Вот. А я не то чтобы от них поясных поклонов ждала… Но все-таки, все-таки… Ладно, неважно. Им просто хотелось, как и всем нормальным родителям, чтобы я подольше оставалась ребенком. С родителями это часто бывает. Чтобы запиралась, рыдала. А еще лучше, чтобы прятала свою голову, как трехлетняя, им в колени. И они бы меня понимали, гладили, жалели.

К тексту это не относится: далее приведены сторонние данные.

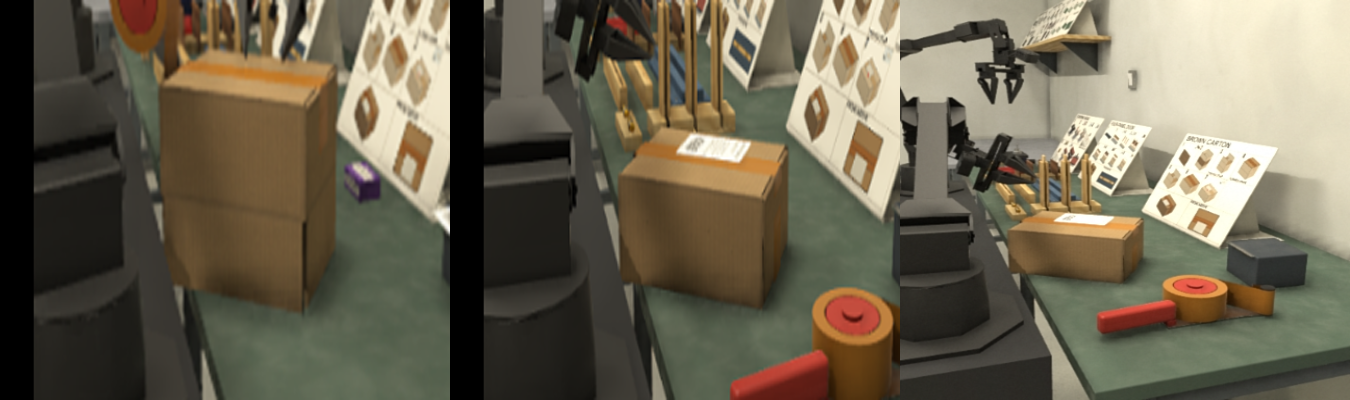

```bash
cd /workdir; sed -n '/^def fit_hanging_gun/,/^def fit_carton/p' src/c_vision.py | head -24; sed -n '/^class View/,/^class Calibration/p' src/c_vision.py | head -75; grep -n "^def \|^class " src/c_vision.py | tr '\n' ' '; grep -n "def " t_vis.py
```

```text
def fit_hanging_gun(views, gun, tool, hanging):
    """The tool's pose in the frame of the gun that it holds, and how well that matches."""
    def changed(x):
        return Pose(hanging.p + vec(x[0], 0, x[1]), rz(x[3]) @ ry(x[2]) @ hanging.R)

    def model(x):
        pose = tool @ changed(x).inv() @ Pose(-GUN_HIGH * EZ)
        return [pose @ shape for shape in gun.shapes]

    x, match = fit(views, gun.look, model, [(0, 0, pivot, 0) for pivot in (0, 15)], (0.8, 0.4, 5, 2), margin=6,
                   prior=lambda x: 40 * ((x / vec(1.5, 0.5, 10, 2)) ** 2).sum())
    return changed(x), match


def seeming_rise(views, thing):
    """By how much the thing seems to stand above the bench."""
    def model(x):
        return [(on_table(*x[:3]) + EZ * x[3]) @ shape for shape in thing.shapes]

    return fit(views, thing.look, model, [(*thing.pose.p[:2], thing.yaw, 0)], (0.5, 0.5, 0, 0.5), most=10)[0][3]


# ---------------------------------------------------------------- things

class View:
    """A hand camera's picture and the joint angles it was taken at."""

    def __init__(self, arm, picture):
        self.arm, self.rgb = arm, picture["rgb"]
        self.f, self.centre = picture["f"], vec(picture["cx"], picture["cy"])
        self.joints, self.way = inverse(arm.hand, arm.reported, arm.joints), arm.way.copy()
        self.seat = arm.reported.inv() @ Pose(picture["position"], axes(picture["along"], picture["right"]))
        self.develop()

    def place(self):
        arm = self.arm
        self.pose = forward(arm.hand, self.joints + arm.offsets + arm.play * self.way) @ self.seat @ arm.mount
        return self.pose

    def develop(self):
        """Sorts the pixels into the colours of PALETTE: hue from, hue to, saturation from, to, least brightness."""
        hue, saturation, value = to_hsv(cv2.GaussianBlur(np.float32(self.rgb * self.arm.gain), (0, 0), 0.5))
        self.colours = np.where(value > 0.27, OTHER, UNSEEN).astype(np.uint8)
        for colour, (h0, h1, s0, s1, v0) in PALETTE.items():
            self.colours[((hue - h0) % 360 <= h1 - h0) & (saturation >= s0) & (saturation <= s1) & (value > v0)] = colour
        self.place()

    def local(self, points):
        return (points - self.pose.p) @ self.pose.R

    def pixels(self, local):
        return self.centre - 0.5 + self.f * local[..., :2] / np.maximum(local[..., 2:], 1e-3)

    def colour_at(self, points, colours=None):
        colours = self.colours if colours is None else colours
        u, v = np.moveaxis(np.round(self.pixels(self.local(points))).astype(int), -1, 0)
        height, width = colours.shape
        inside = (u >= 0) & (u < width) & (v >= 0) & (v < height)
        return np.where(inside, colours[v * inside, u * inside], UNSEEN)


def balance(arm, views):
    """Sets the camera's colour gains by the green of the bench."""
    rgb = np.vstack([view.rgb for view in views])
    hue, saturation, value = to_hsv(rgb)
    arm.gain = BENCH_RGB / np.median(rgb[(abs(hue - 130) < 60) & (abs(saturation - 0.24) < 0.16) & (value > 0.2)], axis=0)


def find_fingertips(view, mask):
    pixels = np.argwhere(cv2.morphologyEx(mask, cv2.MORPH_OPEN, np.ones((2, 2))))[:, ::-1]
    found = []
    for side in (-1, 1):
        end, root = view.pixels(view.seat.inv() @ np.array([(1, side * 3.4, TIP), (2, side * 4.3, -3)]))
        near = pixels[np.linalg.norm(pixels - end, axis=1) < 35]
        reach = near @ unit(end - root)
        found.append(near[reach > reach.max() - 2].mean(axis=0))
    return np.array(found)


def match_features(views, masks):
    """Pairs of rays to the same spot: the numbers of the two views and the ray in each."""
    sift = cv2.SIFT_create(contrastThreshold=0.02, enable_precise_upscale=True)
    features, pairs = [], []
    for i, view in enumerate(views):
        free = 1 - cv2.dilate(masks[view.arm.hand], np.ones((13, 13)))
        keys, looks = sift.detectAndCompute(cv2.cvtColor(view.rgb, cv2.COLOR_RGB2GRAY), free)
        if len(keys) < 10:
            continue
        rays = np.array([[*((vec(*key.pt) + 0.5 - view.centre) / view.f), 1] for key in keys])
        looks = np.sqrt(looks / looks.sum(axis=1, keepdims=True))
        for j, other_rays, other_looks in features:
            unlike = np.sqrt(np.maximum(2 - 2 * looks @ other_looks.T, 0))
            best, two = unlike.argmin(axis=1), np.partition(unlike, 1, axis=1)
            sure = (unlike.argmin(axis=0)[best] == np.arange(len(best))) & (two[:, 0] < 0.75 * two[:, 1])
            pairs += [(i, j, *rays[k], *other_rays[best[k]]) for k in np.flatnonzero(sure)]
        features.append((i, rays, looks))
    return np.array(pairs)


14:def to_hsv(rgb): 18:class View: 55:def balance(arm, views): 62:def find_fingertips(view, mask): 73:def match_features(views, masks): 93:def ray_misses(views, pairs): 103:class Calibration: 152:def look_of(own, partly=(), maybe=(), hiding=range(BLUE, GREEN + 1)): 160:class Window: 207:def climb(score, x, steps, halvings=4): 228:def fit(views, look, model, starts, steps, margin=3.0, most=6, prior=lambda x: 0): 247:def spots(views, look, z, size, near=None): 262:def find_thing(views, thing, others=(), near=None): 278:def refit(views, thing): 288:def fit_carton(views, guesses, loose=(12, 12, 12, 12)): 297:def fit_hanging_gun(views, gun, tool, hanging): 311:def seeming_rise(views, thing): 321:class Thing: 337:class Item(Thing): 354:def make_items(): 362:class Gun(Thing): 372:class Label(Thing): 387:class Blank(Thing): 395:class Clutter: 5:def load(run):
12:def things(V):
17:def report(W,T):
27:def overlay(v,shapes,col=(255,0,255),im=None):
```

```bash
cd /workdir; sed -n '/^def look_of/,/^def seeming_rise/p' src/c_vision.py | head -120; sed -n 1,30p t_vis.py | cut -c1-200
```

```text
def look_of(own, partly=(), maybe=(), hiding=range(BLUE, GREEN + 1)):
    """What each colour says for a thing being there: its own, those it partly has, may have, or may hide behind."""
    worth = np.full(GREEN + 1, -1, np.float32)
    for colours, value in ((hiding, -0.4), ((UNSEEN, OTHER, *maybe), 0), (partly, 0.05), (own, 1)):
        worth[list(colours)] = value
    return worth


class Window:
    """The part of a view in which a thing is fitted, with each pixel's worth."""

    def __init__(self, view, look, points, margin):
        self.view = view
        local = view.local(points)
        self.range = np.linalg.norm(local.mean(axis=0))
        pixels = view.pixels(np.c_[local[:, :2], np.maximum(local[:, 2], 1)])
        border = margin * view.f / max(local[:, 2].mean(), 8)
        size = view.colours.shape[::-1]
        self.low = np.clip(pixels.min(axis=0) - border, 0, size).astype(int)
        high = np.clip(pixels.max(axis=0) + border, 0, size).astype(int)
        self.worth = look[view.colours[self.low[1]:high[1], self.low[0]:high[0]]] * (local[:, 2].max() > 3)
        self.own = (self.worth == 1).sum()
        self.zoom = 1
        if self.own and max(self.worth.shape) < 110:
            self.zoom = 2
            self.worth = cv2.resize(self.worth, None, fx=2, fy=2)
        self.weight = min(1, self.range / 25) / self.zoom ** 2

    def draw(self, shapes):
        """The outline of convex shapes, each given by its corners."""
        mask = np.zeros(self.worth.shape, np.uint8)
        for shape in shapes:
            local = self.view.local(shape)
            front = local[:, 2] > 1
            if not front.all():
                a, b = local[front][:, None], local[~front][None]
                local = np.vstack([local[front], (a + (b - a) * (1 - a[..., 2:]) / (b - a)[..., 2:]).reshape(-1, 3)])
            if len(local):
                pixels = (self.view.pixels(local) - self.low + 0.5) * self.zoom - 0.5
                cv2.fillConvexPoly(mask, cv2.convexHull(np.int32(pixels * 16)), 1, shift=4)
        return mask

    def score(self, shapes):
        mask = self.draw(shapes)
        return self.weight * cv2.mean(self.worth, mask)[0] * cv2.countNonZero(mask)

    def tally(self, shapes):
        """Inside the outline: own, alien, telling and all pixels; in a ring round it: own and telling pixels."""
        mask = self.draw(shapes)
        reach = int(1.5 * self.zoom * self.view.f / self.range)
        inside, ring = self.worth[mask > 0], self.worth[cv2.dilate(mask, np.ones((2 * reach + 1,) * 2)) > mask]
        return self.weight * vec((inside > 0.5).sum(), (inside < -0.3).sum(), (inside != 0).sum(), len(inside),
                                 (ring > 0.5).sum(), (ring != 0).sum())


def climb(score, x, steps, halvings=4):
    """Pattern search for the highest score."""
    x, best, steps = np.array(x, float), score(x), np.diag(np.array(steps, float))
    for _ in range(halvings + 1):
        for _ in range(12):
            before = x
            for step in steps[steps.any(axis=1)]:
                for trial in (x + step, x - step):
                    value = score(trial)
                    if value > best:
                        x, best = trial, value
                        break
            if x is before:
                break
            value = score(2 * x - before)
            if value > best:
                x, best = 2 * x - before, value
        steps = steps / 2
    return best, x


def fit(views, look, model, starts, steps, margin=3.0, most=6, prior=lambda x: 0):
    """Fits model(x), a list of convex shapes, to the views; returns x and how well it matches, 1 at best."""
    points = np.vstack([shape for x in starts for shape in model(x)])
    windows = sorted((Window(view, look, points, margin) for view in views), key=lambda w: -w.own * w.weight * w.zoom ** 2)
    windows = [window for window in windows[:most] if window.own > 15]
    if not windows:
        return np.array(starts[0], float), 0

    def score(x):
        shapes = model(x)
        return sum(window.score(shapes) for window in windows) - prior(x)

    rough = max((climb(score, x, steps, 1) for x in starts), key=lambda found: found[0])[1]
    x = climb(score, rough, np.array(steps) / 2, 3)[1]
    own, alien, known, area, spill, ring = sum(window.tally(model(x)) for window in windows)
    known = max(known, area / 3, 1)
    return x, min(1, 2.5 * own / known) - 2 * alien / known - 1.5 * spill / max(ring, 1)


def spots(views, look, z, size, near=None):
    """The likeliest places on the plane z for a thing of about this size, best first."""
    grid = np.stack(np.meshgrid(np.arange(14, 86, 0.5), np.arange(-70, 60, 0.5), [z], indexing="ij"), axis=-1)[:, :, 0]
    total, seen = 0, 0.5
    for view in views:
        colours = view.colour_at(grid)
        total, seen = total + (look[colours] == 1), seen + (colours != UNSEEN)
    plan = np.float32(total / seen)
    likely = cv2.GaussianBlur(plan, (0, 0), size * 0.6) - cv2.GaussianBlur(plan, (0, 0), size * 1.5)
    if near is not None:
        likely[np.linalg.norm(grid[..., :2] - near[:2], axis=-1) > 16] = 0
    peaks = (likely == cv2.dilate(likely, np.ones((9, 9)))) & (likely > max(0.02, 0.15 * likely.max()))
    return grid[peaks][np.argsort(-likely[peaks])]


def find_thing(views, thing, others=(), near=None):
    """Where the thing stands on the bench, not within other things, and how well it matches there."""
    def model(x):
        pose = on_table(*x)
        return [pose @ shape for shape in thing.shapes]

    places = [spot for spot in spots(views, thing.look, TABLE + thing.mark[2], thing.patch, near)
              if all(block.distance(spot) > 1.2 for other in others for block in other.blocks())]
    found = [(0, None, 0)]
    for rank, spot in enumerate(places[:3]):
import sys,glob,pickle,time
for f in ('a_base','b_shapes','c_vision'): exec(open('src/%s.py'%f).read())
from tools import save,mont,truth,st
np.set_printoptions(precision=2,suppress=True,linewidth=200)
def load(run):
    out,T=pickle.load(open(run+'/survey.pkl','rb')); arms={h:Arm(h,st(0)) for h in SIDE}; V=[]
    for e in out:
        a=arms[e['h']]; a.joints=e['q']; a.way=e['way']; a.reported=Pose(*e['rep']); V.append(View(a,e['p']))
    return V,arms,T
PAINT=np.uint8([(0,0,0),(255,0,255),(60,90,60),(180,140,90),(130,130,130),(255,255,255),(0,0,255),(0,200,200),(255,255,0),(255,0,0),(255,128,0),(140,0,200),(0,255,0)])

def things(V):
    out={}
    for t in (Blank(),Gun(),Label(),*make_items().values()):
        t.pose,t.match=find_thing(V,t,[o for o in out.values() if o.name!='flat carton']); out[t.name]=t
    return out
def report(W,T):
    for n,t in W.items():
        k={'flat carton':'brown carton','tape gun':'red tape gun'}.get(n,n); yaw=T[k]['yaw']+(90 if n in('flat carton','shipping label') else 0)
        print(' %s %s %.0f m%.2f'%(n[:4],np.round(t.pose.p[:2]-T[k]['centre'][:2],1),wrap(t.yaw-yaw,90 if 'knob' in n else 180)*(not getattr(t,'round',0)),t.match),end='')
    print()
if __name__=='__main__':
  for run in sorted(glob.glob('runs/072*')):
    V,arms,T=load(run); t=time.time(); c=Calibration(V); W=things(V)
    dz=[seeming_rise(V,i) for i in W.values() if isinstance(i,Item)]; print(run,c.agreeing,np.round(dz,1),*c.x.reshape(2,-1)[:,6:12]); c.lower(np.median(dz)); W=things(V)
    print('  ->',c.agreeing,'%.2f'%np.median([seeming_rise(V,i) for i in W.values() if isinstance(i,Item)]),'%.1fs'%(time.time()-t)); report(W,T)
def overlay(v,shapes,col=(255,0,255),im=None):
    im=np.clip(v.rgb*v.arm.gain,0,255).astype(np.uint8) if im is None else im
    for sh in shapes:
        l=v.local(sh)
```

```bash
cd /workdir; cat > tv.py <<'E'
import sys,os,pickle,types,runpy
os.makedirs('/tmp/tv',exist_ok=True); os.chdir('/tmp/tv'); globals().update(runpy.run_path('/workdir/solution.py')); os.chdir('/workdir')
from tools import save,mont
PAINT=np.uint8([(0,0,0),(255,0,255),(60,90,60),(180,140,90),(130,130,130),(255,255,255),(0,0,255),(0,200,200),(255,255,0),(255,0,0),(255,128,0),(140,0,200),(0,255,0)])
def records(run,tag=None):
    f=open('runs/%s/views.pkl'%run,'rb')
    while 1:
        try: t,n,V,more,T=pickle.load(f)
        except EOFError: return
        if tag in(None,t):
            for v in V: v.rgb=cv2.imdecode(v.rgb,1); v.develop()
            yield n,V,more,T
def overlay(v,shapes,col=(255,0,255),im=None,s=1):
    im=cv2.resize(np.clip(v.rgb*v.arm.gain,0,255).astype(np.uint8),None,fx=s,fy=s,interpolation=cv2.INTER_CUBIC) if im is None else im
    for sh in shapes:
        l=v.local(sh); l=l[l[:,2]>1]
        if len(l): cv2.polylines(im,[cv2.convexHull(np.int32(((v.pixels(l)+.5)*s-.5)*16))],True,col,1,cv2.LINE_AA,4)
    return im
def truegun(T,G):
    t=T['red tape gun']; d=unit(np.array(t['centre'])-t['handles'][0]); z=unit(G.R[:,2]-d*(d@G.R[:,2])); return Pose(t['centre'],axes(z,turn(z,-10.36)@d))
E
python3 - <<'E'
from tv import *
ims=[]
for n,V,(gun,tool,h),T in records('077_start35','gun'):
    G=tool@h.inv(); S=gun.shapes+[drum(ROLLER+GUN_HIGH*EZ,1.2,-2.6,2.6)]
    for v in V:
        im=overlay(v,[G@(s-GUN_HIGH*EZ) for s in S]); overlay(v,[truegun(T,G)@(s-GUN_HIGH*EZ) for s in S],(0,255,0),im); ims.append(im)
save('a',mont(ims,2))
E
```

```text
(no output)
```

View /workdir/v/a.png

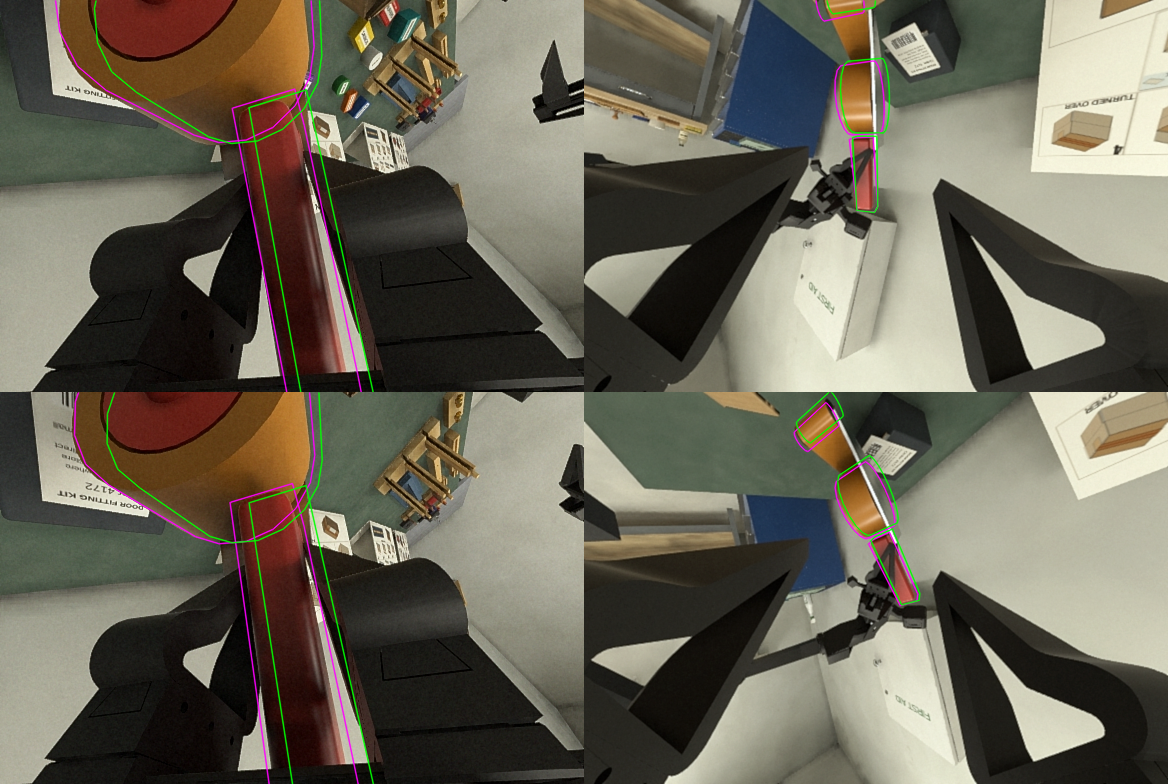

А правда, я классно придумала про врача, в которого за два дня лежания влюбилась в больнице? Врача-гинеколога. Извини, извращение, конечно! Но ведь придумано классно. И тебе не обидно. Больно, да, но ведь не обидно, согласись? И главное — необратимо, однозначно, моментально, как удар топора… по всему лучшему и худшему во мне. Во мне! Ты-то жил, приезжал, бродил, страдал, на что-то еще надеялся, когда мигал мне снизу фонариком. И даже когда запил, Макс сказал, что ты два месяца пил по-черному, в тебе же ничего не скукожилось, не умерло, не выгорело дотла. Помнишь, когда мы в наш последний дачный день гадали на Барте, тебе выпало: «Вопреки всему субъект утверждает любовь как ценность»? Ты же с этим остался, нетронутым, младенчески неповрежденным, ведь так?
А мне — мы никак тогда не могли понять, почему, — открылась страница с сюжетом про слезный дар, — теперь понимаешь? — в двенадцатом веке один молодой монах отправился в монастырь в Брабанте, чтобы обрести там, молитвами местных монахов, слезный дар.
Ну вот. А теперь опять про картину ван Эйка. Про себя на этой картине. Слушай!
На факультативе (платном!) по истории искусств нам говорили, что супруги Арнольфини, якобы, только изображают благополучие. Message картины в том, что в доме поселился разлад. О чем свидетельствуют две пары обуви — на переднем и заднем плане. Эту нескладно стоящую обувь (носами друг к другу, а во втором случае пятками) тетенька-училка радостно черкала красным указующим зайчиком. Современники ван Эйка, говорила она, символику картины считывали легко: ведь, по голландской традиции, обувь должна стоять строго параллельно друг другу.